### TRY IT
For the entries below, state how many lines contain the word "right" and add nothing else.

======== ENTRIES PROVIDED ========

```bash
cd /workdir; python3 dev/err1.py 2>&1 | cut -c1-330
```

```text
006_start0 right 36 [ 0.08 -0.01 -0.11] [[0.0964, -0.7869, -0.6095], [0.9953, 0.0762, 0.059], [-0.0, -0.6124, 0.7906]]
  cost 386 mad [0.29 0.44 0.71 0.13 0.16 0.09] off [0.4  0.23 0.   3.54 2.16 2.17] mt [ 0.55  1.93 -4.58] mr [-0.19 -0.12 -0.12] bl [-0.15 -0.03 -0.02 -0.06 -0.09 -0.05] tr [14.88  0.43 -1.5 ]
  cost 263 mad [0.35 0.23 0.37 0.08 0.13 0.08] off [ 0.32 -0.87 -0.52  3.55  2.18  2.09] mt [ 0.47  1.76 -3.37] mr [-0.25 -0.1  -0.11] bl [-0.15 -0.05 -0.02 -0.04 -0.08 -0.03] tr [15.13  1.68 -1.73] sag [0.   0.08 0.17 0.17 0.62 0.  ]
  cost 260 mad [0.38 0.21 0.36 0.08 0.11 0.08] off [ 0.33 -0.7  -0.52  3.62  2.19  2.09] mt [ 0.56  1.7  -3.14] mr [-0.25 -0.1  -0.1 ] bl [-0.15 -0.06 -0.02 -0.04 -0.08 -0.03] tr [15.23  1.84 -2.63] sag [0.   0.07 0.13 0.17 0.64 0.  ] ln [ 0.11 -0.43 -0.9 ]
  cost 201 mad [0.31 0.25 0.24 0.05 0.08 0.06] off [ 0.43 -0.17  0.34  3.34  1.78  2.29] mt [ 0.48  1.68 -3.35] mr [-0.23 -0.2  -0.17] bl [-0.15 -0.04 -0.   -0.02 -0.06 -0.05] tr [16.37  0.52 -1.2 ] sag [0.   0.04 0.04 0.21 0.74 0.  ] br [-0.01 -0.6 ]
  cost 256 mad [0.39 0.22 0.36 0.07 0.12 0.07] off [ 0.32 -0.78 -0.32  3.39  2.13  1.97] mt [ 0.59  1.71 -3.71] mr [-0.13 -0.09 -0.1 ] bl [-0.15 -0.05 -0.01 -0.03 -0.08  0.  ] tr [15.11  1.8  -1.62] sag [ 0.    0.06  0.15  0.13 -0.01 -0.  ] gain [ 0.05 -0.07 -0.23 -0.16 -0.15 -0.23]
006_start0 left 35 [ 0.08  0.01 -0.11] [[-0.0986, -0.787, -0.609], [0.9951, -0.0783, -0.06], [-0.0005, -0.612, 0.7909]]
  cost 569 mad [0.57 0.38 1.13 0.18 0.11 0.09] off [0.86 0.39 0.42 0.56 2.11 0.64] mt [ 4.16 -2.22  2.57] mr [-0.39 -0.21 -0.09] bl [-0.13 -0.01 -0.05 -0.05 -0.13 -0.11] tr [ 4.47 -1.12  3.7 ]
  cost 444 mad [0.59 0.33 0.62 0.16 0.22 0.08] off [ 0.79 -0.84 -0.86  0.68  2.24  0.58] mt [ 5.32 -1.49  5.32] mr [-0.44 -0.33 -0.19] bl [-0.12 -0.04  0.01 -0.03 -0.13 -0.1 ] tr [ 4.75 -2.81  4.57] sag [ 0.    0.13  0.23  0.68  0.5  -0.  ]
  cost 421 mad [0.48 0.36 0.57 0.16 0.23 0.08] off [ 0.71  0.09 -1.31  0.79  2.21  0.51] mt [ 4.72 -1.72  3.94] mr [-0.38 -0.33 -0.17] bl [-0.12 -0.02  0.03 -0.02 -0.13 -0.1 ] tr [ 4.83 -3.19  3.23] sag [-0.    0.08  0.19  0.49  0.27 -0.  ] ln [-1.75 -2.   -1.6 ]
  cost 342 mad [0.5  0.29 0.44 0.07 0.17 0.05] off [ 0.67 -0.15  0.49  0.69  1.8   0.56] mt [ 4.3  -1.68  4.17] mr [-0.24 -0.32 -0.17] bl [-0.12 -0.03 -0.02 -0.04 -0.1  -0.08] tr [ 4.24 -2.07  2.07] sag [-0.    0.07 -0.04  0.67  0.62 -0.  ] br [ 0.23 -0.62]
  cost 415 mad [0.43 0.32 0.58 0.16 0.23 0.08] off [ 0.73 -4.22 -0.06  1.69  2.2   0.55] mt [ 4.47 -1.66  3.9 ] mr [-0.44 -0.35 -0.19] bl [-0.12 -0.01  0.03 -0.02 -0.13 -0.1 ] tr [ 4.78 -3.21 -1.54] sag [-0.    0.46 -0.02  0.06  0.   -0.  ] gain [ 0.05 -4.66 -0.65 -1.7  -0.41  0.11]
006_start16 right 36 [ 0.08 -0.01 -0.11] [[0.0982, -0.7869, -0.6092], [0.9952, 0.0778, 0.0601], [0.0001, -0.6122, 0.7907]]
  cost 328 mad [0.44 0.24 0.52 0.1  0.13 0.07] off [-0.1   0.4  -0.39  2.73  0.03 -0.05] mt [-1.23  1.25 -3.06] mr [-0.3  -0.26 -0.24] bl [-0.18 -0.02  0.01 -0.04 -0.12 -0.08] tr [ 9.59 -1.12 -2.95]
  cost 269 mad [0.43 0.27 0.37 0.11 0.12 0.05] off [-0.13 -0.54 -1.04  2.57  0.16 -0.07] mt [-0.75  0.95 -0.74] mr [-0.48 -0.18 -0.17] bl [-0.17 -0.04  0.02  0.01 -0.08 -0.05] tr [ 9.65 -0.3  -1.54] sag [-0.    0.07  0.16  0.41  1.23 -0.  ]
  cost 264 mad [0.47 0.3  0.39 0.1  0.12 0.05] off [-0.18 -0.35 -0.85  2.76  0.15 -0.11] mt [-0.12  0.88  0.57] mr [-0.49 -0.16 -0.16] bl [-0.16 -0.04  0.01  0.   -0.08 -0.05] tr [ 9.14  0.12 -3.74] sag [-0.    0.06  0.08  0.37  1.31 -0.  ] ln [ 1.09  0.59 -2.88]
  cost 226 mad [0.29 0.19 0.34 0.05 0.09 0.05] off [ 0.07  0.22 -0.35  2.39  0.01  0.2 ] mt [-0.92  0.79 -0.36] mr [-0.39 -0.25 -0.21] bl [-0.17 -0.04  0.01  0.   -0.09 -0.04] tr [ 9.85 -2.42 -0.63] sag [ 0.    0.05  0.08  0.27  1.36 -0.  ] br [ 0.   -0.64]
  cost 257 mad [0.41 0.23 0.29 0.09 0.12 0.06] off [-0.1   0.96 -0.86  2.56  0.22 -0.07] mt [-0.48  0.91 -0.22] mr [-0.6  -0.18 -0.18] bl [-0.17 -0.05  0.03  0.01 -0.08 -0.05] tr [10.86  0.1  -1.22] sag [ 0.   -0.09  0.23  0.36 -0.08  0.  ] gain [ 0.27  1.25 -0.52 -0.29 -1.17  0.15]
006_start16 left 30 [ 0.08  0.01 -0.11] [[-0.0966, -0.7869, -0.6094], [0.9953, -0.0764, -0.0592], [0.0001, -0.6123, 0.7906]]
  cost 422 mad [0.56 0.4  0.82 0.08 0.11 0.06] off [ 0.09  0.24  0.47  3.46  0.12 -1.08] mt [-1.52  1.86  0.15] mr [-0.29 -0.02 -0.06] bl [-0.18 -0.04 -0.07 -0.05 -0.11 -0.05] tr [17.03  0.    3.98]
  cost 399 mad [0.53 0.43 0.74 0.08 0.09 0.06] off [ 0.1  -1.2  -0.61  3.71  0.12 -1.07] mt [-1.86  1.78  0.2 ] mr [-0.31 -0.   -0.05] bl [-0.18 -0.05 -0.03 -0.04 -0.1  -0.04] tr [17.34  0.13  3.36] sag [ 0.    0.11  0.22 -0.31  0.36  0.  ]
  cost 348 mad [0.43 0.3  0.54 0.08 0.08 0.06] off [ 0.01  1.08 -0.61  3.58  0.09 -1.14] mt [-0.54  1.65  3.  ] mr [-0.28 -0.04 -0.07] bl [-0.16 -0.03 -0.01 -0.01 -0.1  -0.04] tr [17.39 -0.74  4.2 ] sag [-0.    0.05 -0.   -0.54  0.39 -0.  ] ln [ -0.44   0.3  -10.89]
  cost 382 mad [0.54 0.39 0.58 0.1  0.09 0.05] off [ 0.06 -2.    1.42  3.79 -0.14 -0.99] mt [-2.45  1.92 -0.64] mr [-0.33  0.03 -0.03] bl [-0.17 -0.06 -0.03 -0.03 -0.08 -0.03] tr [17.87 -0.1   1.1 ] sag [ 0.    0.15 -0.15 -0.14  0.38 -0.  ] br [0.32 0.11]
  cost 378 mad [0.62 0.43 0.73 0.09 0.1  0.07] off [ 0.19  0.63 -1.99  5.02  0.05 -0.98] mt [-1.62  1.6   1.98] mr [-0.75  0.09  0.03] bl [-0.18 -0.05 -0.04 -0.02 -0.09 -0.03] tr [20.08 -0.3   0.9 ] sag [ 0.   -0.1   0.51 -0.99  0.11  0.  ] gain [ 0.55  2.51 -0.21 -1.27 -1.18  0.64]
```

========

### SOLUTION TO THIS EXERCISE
2